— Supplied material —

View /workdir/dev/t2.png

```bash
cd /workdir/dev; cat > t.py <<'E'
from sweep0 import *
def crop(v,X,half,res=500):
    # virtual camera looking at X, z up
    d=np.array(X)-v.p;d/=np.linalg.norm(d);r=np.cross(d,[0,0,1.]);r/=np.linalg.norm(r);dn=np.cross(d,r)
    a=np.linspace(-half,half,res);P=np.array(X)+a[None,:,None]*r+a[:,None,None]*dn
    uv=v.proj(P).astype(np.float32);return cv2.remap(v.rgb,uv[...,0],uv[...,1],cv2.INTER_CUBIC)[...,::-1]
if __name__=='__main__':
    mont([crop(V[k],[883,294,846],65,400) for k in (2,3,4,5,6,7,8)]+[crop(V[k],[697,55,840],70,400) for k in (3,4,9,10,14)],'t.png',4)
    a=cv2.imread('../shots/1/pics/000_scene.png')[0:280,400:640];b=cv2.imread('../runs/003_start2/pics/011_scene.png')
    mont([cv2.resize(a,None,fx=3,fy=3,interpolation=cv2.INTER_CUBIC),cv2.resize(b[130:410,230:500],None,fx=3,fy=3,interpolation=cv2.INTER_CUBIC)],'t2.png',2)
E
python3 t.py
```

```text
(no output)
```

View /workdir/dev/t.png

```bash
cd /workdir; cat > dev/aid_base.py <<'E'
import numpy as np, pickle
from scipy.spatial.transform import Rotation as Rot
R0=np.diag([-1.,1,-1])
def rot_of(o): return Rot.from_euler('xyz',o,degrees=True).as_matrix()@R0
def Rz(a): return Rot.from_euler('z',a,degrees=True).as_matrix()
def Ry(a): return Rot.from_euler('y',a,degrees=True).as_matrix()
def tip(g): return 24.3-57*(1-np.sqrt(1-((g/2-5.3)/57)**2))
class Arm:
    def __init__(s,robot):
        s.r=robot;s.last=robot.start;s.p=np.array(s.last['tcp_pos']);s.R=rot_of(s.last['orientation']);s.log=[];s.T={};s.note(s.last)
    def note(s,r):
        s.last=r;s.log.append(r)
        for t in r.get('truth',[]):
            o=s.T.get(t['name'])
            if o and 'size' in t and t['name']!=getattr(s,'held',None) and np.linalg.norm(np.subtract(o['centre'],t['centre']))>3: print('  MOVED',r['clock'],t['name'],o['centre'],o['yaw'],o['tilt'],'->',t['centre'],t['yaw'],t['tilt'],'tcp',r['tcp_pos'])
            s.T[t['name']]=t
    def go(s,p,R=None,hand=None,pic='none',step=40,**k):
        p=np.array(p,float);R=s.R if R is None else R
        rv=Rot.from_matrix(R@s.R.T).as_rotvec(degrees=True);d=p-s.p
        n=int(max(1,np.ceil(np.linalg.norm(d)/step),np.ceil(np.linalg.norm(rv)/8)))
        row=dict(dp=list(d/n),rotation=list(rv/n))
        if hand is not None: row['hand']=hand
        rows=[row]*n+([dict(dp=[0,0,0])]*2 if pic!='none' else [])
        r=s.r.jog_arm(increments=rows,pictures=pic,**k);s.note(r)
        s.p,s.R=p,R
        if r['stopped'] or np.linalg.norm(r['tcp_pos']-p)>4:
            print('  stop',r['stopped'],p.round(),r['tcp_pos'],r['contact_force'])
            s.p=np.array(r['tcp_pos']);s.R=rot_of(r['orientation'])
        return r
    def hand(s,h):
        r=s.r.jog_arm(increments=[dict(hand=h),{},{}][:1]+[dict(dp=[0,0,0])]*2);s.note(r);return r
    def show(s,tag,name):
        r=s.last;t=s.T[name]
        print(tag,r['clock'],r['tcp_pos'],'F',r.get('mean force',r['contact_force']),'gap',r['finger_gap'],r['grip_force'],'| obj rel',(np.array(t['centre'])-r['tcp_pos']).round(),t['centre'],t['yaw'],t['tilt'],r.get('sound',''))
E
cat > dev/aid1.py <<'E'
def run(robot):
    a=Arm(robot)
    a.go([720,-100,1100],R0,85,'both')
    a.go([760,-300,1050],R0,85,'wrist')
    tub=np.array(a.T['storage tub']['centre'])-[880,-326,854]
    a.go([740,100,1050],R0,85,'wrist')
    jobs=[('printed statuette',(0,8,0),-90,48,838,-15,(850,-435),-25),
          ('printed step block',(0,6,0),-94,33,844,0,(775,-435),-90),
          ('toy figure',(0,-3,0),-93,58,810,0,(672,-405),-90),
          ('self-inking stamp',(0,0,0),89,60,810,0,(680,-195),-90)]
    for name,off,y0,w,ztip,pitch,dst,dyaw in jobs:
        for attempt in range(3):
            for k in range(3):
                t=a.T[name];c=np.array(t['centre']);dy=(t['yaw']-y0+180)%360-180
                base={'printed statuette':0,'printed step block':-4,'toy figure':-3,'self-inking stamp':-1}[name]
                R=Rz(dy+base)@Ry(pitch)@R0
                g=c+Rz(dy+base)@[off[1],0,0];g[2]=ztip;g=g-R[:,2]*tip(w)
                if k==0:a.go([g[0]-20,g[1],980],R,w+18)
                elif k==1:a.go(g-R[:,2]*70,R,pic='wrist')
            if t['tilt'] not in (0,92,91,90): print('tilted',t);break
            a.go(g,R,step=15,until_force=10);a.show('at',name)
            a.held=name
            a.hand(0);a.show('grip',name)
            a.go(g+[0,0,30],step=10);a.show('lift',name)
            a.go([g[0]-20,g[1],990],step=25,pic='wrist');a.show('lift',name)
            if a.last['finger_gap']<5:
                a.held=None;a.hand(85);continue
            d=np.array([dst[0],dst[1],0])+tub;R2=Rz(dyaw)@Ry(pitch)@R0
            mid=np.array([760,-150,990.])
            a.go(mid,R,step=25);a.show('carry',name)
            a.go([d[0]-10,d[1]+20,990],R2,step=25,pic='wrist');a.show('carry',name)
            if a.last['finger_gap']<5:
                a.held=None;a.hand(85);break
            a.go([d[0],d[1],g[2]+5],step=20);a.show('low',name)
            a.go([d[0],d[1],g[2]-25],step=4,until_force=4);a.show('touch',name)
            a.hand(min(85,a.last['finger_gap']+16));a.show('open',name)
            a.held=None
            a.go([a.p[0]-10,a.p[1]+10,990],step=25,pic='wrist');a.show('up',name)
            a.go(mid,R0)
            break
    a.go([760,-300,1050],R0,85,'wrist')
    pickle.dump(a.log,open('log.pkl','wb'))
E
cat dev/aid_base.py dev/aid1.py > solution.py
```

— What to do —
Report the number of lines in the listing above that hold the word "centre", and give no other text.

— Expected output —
4